J&J and Mellon announce in the morning before the market opens, and Intel announces after the market closes. Let's get an overview of what's expected.

Rock-solid and just below its all-time high at $53, the jolly J&J giant is expected to report earnings per share of $0.53, up 12% from last year, on revenue of $8 billion. Pharmaceuticals, as always, will lead profits higher, but the other divisions -- consumer and professional -- are no slouches. In professional products, the stent business is on a rapid, impressive upswing after a late 1990s fallout.

At $53, J&J trades at 27.6 times this year's earnings estimate of $1.92 per share. Its free-cash-flow multiple is comparable.

Ah, Intel. It has a volatile, cyclical lifestyle. As the Rule Maker wrote this week, Intel's business had a downswing around 1997, as we began to buy it, and it hit another wall this year. In January, Intel stated business would improve by the second half of 2001. Next Tuesday, management will update its thoughts. Judging from the performance of PC companies, I won't be surprised by a more cautionary tone.

Intel is expected to announce earnings of $0.10 per share on Tuesday afternoon, down 80% from last year, on revenue of $6.3 billion, down from $8.3 billion in the same quarter of 2000. At $28, the stock is at a high forward P/E multiple (about 53) to this full year's earnings guess of $0.53 per share. But a turnaround in the business would contract that multiple swiftly. We're buying more Intel in modest amounts at these prices.

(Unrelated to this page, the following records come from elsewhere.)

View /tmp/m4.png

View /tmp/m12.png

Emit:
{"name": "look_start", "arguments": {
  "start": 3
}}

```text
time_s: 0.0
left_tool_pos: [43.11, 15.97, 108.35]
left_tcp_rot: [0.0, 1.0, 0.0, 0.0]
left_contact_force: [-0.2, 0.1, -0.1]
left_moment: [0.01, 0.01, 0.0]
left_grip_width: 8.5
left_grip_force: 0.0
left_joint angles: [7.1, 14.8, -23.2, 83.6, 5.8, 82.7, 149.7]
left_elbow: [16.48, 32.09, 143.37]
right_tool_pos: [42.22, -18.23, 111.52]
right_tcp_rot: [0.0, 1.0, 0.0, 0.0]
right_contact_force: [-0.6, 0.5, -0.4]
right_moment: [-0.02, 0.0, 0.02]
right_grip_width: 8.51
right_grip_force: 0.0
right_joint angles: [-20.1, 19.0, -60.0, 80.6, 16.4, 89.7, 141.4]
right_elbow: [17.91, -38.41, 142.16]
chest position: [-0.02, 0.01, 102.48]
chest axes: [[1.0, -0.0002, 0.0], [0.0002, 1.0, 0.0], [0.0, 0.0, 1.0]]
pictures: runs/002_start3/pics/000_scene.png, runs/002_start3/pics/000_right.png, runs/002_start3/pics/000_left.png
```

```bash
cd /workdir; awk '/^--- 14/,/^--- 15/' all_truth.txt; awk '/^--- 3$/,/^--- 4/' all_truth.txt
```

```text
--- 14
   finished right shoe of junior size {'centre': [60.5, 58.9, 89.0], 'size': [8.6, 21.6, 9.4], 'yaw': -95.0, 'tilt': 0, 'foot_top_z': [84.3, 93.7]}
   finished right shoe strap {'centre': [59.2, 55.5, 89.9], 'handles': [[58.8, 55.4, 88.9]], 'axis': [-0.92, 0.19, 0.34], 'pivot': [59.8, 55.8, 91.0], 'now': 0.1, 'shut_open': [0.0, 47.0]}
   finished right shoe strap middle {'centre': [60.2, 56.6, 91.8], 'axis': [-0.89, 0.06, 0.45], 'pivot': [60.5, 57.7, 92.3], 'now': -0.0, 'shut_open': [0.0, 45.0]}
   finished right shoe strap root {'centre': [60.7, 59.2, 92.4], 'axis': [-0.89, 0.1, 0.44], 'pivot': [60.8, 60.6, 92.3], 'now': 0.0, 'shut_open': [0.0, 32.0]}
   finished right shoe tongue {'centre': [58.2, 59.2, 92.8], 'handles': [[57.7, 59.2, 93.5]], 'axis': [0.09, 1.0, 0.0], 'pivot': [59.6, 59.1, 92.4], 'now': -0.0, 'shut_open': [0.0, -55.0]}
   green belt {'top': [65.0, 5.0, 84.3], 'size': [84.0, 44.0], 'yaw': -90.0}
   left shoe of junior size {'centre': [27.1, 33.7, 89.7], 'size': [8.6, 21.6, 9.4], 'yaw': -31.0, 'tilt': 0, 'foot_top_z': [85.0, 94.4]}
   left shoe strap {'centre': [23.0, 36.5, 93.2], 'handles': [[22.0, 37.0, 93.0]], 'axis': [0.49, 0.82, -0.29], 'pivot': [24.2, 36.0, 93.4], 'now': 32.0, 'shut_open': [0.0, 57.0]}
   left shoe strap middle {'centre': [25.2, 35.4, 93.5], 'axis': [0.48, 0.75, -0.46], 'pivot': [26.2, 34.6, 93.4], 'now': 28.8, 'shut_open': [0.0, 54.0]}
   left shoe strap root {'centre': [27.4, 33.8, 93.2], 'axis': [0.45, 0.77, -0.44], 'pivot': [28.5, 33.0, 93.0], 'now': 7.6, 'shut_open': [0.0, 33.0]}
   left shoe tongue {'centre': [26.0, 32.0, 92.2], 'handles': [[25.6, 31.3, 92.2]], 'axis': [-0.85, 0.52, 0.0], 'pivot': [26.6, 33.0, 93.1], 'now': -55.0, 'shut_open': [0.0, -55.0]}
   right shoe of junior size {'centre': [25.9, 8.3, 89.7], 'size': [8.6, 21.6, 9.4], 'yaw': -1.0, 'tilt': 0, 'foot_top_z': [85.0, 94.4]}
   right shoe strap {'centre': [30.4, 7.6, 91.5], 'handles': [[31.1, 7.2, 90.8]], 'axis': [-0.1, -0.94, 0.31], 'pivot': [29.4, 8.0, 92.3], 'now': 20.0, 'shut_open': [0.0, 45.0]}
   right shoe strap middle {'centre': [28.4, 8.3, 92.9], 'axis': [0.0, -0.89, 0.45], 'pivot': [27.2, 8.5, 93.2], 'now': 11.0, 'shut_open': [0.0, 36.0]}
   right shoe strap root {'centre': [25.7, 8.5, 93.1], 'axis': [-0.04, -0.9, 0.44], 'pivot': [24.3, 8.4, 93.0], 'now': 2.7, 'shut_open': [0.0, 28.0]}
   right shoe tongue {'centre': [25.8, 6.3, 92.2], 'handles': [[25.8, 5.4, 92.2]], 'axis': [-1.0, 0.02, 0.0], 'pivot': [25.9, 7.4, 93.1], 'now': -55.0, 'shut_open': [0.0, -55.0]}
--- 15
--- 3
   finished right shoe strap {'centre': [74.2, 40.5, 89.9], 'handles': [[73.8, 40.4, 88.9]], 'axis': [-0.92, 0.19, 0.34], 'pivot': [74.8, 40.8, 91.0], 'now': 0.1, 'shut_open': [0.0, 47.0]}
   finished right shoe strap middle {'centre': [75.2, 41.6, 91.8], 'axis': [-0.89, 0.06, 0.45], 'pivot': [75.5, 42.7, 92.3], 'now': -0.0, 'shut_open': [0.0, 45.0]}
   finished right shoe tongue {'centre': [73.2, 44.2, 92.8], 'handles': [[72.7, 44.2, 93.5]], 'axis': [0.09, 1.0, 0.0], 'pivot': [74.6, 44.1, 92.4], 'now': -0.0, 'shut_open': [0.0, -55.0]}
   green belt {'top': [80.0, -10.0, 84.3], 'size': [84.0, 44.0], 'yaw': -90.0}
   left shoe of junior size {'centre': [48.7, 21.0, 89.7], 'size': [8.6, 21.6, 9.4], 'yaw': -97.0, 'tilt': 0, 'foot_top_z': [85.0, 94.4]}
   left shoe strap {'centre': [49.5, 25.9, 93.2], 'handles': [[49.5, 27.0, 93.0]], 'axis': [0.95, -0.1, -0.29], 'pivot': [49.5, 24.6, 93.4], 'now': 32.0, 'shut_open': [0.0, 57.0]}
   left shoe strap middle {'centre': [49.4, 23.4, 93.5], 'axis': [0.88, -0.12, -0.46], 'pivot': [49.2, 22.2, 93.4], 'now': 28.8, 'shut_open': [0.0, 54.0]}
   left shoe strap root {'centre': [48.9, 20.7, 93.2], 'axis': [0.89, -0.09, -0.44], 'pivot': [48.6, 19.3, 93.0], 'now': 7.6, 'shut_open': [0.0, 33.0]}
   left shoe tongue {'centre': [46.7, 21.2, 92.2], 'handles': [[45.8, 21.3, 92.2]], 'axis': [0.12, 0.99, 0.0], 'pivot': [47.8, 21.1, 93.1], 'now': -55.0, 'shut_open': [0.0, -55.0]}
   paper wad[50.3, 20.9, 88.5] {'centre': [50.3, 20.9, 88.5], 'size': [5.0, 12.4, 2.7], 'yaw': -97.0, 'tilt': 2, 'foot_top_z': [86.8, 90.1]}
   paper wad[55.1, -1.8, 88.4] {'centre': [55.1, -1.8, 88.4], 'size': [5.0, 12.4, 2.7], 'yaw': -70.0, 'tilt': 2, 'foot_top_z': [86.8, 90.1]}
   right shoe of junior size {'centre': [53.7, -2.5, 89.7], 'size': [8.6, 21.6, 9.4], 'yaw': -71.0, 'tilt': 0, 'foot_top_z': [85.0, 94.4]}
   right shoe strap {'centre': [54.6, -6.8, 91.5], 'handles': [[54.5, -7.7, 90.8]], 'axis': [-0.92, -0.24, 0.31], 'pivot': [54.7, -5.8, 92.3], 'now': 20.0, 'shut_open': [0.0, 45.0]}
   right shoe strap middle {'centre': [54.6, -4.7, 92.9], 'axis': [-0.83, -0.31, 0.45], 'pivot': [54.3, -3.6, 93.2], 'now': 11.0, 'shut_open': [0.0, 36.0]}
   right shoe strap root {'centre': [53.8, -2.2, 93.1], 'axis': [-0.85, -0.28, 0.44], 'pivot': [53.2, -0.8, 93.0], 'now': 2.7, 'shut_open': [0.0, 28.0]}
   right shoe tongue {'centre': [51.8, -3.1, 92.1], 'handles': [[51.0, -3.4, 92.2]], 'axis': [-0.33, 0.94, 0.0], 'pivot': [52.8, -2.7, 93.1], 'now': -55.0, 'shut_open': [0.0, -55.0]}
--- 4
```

Our financial services and money management company has held up well in light of a horrible investing environment, although of late its earnings per share have dipped from the 12% growth range to 10%. On Tuesday, it is expected to announce earnings of $0.55 per share, up 10%. This $43 stock trades at 19 times this year's estimate of $2.24 in earnings and yields 2.2%.

And there you have it. Next week we'll see results from all four of these companies, three of which are old giants with superior track records, and one that soared in the 1990s and is striving to be a consistent grower in a cyclical industry. Good luck to all of them. For the sake of employees, we'd hate to see any more layoffs or bad news. I don't believe we will with three, but the fourth, Intel, is somewhat of a wild card.

See you next week after the results.

The Motley Fool has a full disclosure policy. Jeff Fischer owns the stocks in the Drip Port. Although he enjoys looking at their quarterly reports and gleaning information, he isn't very concerned about them unless something looks really wrong.